THE “CUNJUH” THAT CAME BACK
Lucy Jones, of Pon Pon, square and stout and widowed, had in her youth been as frequently husbanded as the Wife of Bath. One by one, however, through death, incompatibility of temperament, or indifference, she had lost these affiliations, and now, a “settled woman,” Lucy lacked the masterful ways and the loving club of a man about the house, for it is axiomatic among the Gullah ladies of the Carolina coast that love and physical chastisement are inseparable. “Ef man ent lick you, ’e yent lub you.” So, yearning for the touch of a vanished hoe handle or axe helve, Lucy languished. There was no longer satisfaction in “cawnhom’ny” or “tu’n flour.” There was no savor in “poke” greens or lamb’s-quarter. Fat bacon, while greasing her mouth, no longer anointed her soul. Her cabin was snug and comfortable, her bed was wide, and covered with a patchwork quilt that would have made Joseph’s coat look like a drab jacket of butternut jeans.
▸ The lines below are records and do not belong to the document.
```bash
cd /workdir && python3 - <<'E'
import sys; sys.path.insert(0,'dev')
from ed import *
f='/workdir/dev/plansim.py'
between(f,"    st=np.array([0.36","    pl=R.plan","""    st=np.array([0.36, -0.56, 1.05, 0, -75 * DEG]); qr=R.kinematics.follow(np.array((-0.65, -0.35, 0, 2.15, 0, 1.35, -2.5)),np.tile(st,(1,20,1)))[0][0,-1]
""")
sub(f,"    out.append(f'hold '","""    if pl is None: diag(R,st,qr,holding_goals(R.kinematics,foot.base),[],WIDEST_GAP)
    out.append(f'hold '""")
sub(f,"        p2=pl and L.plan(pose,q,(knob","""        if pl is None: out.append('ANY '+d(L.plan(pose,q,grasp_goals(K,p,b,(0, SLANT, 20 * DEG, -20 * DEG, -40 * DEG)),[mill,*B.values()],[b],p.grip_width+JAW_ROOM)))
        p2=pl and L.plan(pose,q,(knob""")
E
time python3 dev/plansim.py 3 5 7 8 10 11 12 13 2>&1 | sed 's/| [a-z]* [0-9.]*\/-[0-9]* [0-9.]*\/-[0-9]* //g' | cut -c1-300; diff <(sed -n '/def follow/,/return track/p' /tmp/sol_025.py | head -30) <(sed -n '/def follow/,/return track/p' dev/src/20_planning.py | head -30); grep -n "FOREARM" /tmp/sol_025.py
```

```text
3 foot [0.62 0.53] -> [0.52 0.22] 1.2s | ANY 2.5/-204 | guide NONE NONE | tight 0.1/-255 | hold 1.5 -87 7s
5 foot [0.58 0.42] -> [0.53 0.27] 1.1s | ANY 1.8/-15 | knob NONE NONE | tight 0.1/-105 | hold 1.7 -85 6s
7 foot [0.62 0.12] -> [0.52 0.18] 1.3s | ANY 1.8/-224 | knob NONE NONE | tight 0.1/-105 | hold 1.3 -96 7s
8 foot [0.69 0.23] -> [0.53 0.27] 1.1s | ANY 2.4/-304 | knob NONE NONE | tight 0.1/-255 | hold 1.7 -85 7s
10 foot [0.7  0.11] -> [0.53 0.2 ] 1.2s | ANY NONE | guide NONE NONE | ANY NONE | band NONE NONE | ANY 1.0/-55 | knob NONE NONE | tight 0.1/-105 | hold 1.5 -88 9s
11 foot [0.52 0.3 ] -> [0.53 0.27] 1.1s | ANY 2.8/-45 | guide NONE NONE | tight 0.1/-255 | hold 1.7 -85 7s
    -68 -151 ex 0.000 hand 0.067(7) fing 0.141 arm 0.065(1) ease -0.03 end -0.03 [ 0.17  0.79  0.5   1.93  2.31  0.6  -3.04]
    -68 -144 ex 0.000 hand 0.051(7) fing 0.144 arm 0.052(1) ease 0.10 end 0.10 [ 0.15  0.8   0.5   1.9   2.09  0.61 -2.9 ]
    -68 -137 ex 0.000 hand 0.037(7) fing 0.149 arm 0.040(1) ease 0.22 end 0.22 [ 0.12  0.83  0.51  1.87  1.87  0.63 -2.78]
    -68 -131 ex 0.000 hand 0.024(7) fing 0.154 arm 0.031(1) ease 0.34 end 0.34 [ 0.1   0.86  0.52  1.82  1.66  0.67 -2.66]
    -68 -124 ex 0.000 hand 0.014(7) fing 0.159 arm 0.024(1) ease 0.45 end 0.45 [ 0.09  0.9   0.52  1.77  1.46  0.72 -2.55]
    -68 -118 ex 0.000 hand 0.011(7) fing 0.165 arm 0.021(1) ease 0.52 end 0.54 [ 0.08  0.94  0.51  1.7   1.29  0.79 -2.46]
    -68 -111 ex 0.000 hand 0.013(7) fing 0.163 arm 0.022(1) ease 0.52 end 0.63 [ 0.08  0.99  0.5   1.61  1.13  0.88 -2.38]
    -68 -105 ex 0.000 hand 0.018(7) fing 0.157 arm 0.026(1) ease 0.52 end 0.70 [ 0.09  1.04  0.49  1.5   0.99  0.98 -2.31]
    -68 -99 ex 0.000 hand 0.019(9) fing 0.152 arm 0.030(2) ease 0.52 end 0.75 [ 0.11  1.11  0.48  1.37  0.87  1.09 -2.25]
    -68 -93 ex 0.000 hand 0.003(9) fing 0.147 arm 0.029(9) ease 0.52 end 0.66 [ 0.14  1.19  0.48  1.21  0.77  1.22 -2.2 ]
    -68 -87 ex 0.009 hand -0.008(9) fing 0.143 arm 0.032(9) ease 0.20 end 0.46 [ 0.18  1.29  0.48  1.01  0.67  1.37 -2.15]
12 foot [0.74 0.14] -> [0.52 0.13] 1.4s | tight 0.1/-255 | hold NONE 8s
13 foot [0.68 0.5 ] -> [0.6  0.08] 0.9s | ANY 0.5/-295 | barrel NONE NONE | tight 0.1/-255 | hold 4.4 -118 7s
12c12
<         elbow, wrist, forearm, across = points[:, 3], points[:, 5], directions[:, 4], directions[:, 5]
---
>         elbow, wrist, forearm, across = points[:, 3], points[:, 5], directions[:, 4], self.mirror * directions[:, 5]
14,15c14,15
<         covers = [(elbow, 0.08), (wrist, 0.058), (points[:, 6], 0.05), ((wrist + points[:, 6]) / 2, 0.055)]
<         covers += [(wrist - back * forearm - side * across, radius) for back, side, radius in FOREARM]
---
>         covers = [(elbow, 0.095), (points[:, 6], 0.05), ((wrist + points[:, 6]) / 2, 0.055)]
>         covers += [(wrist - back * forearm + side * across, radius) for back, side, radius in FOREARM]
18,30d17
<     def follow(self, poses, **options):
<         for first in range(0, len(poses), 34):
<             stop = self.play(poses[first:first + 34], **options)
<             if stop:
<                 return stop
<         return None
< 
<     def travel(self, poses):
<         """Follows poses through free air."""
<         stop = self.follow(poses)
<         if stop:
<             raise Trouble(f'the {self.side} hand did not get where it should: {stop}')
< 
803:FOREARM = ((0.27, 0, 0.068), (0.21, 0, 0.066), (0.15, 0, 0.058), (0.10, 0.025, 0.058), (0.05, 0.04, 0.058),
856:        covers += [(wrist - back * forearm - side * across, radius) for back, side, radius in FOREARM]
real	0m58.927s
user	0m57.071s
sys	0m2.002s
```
This quilt, slowly fabricated of all the bits of bright cloth—silk, cotton and wool—that she had begged from “de buckruh” during a period of several years, she had stitched together with painstaking fingers and exalted soul, absolutely confident that with its completion would come a husband to share its chromatic glories. “All de time uh binnuh mek dat quilt uh bin agguhnize een me min’ duh study ’pun wuh kinduh husbun’ uh gwine git w’en ’e done finish. Sometime’ uh t’ink uh gwine git uh nyung nigguh, en’ den uh ’membuh suh dese’yuh nyung nigguh ent wut. Dem too lub fuh t’row bone. En’ den, ’nodduh time uh study en’ uh t’ink uh’ll git uh settle’ man, but uh know berry well uh haffuh git some kind’uh man ’cause uh lonesome tummuch, en’ uh keep on sew de quilt ’tell ’e done, en’ uh pit’um on de bed, en’ dat night w’en uh gone’sleep onduhneet’ de quilt, uh hab one dream, en’ one sperrit come to me een de dream en’ tell me suh me fuh marry Isaac Middletun.”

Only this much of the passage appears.